Megan has a right to her opinions and should be treated with respect. However, I feel some of her positions are harmful and thought that one of the purposes of FMF is to take strong stand on the issues.
Megan is not a privileged person who should be able to find her first parents (which she obviously felt the need to do) while actively working to deny other adoptees the same opportunity by supporting OBC access with the names redacted.
Also, married parents are not necessarily better for a child. My APs were married and it turned out that my natural mother and maternal family were warmer, kinder and more loving people. I would have been better off with them. Spouses do die and with the 50% divorce rate in the U.S. many adopted kids will end up in single parent homes anyway.

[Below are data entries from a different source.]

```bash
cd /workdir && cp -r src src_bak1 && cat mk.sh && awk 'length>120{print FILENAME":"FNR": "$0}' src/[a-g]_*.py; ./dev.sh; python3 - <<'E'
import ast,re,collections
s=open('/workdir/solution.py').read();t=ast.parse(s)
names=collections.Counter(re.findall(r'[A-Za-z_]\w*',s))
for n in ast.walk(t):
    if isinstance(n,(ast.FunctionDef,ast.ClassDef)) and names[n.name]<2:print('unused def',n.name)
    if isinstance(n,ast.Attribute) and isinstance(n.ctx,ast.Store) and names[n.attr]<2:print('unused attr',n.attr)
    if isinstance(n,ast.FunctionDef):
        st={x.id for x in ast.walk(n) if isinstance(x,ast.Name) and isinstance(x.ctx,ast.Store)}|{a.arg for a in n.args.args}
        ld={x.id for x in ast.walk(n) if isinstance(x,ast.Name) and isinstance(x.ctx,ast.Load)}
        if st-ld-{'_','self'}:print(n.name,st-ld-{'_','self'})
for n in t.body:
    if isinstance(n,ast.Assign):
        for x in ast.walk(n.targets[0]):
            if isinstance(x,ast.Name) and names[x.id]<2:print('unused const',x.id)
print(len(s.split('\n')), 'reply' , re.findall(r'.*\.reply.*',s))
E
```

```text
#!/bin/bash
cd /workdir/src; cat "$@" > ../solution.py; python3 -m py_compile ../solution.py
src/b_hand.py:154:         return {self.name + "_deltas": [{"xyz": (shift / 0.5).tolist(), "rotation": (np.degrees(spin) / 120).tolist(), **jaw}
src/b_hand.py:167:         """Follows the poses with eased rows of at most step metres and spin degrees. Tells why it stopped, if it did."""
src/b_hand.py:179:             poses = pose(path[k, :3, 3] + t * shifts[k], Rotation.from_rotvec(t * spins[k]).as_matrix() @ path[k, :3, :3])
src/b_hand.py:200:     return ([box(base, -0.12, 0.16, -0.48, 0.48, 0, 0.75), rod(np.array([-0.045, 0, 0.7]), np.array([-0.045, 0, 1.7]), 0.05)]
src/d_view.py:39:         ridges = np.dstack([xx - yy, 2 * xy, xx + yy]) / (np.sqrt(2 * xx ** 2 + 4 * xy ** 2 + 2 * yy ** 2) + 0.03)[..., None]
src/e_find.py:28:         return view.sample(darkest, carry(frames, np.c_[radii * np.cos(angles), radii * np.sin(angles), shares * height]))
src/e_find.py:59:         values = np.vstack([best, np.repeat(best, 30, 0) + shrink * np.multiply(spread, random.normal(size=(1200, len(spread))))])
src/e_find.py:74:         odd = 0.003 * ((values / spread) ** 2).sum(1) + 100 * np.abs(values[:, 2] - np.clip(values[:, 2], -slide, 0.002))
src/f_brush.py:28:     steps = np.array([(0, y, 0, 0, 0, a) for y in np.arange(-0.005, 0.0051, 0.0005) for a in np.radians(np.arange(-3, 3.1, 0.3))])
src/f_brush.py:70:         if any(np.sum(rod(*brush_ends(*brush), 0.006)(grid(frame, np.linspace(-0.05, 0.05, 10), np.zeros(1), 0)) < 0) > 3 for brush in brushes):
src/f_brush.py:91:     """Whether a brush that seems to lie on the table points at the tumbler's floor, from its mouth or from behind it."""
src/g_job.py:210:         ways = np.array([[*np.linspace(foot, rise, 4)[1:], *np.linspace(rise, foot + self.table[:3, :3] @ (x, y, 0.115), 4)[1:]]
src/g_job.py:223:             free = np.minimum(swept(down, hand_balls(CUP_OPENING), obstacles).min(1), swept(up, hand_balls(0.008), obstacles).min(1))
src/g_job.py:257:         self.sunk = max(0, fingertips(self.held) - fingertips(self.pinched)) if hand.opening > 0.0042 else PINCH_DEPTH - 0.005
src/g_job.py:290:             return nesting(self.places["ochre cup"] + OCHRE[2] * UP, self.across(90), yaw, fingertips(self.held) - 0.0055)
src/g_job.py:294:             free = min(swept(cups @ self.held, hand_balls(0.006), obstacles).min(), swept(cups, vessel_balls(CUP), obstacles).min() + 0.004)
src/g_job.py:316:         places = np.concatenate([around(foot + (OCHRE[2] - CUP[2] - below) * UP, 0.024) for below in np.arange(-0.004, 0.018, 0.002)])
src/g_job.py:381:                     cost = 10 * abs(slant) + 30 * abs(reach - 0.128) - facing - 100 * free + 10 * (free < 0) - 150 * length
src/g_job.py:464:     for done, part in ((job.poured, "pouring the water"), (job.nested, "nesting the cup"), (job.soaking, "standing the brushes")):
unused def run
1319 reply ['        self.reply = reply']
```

Obviously, Megan and I are far apart ideologically. Everyone deserves respect for their opinion but I thought FMF was a not so much an open forum for all viewpoints but a place where the importance of maintaining the natural family connection is paramount.
This is sad and stunning that another adoptee would work AGAINST us who want our OBCs...
ReplyDeleteWhile I understand some adoptees do not want their OBC or to find anything about their heritage, I do NOT understand how they could work against other adoptees who DO want their OBC. If you don't want it, don't get it -- but why try to stop everyone else from getting theirs???
As far as the label thing, it's complicated. I change what labels I use depending on who I'm speaking to. I try very hard not to use the b-mom word, but I have slipped at times. Also, if I'm speaking to someone who is not involved in adopto-land, I tend to use 'biological'. They tend to understand that term and the conversation doesn't go all over the place with defining mother -- I have a biological mother, an adoptive mother, two stepmothers (actually stepmother 1 and stepmother 2 - no joking) and a mother-in-law. I do say step sister, but don't say adopted sister. For me, I need a distinction between them all.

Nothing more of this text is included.